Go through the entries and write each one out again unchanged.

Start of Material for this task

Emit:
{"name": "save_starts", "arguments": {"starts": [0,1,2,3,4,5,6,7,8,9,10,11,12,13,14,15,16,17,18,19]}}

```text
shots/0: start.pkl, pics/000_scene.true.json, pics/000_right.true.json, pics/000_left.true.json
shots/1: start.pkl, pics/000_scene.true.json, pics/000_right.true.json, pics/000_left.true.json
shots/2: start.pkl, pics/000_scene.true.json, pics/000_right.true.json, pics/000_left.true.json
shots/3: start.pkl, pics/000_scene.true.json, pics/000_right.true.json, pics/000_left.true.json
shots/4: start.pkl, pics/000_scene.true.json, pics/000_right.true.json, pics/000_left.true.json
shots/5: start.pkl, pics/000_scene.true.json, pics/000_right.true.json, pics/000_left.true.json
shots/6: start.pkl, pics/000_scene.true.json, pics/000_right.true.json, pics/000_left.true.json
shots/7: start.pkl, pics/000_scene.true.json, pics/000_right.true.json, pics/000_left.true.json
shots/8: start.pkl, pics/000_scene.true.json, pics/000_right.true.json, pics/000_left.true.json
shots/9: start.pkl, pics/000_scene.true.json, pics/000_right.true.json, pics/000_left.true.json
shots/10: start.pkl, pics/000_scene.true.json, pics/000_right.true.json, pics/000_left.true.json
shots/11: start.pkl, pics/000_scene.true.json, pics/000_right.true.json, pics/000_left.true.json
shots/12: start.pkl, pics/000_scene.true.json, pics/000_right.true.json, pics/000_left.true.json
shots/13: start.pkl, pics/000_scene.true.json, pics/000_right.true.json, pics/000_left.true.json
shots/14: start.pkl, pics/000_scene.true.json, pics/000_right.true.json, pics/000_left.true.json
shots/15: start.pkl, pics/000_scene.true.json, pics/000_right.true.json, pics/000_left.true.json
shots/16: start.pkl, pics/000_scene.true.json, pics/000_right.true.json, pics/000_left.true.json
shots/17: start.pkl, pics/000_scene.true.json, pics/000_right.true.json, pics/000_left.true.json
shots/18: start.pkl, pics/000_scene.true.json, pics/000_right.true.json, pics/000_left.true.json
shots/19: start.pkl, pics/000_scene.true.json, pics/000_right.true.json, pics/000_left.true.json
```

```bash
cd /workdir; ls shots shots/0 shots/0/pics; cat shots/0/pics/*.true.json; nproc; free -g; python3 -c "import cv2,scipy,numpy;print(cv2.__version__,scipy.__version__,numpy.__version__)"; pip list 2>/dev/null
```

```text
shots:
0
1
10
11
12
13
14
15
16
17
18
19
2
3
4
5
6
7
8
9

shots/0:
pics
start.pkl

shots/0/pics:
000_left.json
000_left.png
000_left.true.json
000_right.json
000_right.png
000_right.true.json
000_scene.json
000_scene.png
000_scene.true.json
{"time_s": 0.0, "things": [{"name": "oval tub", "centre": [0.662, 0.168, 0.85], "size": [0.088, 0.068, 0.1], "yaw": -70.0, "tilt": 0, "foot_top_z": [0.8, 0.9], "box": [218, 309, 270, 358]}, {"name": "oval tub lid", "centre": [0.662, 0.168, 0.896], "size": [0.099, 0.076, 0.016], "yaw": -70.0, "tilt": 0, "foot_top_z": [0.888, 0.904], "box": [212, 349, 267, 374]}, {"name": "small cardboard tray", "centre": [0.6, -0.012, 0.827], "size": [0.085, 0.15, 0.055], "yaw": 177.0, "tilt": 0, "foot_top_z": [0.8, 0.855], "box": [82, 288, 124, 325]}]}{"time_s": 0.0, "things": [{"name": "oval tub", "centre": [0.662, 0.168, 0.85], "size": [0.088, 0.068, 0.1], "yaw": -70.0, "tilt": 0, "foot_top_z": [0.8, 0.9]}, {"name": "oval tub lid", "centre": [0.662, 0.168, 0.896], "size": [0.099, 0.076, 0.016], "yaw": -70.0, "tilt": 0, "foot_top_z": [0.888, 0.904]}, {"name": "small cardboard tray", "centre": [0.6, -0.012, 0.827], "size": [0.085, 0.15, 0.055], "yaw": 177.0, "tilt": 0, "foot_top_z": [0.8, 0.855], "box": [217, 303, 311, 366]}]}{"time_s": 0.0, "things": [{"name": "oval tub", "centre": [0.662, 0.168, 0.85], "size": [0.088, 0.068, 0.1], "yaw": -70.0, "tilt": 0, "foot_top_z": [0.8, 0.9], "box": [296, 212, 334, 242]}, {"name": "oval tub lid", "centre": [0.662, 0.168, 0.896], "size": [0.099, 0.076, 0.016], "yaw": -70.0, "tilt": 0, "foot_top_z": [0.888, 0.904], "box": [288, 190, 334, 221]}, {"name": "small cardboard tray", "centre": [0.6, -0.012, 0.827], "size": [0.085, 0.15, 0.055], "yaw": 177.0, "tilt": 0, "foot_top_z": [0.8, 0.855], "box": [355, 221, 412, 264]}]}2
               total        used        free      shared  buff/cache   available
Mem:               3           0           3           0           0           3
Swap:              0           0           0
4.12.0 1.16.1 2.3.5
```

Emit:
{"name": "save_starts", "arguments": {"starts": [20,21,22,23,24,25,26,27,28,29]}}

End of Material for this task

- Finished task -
Emit:
{"name": "save_starts", "arguments": {"starts": [0,1,2,3,4,5,6,7,8,9,10,11,12,13,14,15,16,17,18,19]}}

```text
shots/0: start.pkl, pics/000_scene.true.json, pics/000_right.true.json, pics/000_left.true.json
shots/1: start.pkl, pics/000_scene.true.json, pics/000_right.true.json, pics/000_left.true.json
shots/2: start.pkl, pics/000_scene.true.json, pics/000_right.true.json, pics/000_left.true.json
shots/3: start.pkl, pics/000_scene.true.json, pics/000_right.true.json, pics/000_left.true.json
shots/4: start.pkl, pics/000_scene.true.json, pics/000_right.true.json, pics/000_left.true.json
shots/5: start.pkl, pics/000_scene.true.json, pics/000_right.true.json, pics/000_left.true.json
shots/6: start.pkl, pics/000_scene.true.json, pics/000_right.true.json, pics/000_left.true.json
shots/7: start.pkl, pics/000_scene.true.json, pics/000_right.true.json, pics/000_left.true.json
shots/8: start.pkl, pics/000_scene.true.json, pics/000_right.true.json, pics/000_left.true.json
shots/9: start.pkl, pics/000_scene.true.json, pics/000_right.true.json, pics/000_left.true.json
shots/10: start.pkl, pics/000_scene.true.json, pics/000_right.true.json, pics/000_left.true.json
shots/11: start.pkl, pics/000_scene.true.json, pics/000_right.true.json, pics/000_left.true.json
shots/12: start.pkl, pics/000_scene.true.json, pics/000_right.true.json, pics/000_left.true.json
shots/13: start.pkl, pics/000_scene.true.json, pics/000_right.true.json, pics/000_left.true.json
shots/14: start.pkl, pics/000_scene.true.json, pics/000_right.true.json, pics/000_left.true.json
shots/15: start.pkl, pics/000_scene.true.json, pics/000_right.true.json, pics/000_left.true.json
shots/16: start.pkl, pics/000_scene.true.json, pics/000_right.true.json, pics/000_left.true.json
shots/17: start.pkl, pics/000_scene.true.json, pics/000_right.true.json, pics/000_left.true.json
shots/18: start.pkl, pics/000_scene.true.json, pics/000_right.true.json, pics/000_left.true.json
shots/19: start.pkl, pics/000_scene.true.json, pics/000_right.true.json, pics/000_left.true.json
```

```bash
cd /workdir; ls shots shots/0 shots/0/pics; cat shots/0/pics/*.true.json; nproc; free -g; python3 -c "import cv2,scipy,numpy;print(cv2.__version__,scipy.__version__,numpy.__version__)"; pip list 2>/dev/null
```

```text
shots:
0
1
10
11
12
13
14
15
16
17
18
19
2
3
4
5
6
7
8
9

shots/0:
pics
start.pkl

shots/0/pics:
000_left.json
000_left.png
000_left.true.json
000_right.json
000_right.png
000_right.true.json
000_scene.json
000_scene.png
000_scene.true.json
{"time_s": 0.0, "things": [{"name": "oval tub", "centre": [0.662, 0.168, 0.85], "size": [0.088, 0.068, 0.1], "yaw": -70.0, "tilt": 0, "foot_top_z": [0.8, 0.9], "box": [218, 309, 270, 358]}, {"name": "oval tub lid", "centre": [0.662, 0.168, 0.896], "size": [0.099, 0.076, 0.016], "yaw": -70.0, "tilt": 0, "foot_top_z": [0.888, 0.904], "box": [212, 349, 267, 374]}, {"name": "small cardboard tray", "centre": [0.6, -0.012, 0.827], "size": [0.085, 0.15, 0.055], "yaw": 177.0, "tilt": 0, "foot_top_z": [0.8, 0.855], "box": [82, 288, 124, 325]}]}{"time_s": 0.0, "things": [{"name": "oval tub", "centre": [0.662, 0.168, 0.85], "size": [0.088, 0.068, 0.1], "yaw": -70.0, "tilt": 0, "foot_top_z": [0.8, 0.9]}, {"name": "oval tub lid", "centre": [0.662, 0.168, 0.896], "size": [0.099, 0.076, 0.016], "yaw": -70.0, "tilt": 0, "foot_top_z": [0.888, 0.904]}, {"name": "small cardboard tray", "centre": [0.6, -0.012, 0.827], "size": [0.085, 0.15, 0.055], "yaw": 177.0, "tilt": 0, "foot_top_z": [0.8, 0.855], "box": [217, 303, 311, 366]}]}{"time_s": 0.0, "things": [{"name": "oval tub", "centre": [0.662, 0.168, 0.85], "size": [0.088, 0.068, 0.1], "yaw": -70.0, "tilt": 0, "foot_top_z": [0.8, 0.9], "box": [296, 212, 334, 242]}, {"name": "oval tub lid", "centre": [0.662, 0.168, 0.896], "size": [0.099, 0.076, 0.016], "yaw": -70.0, "tilt": 0, "foot_top_z": [0.888, 0.904], "box": [288, 190, 334, 221]}, {"name": "small cardboard tray", "centre": [0.6, -0.012, 0.827], "size": [0.085, 0.15, 0.055], "yaw": 177.0, "tilt": 0, "foot_top_z": [0.8, 0.855], "box": [355, 221, 412, 264]}]}2
               total        used        free      shared  buff/cache   available
Mem:               3           0           3           0           0           3
Swap:              0           0           0
4.12.0 1.16.1 2.3.5
```

Emit:
{"name": "save_starts", "arguments": {"starts": [20,21,22,23,24,25,26,27,28,29]}}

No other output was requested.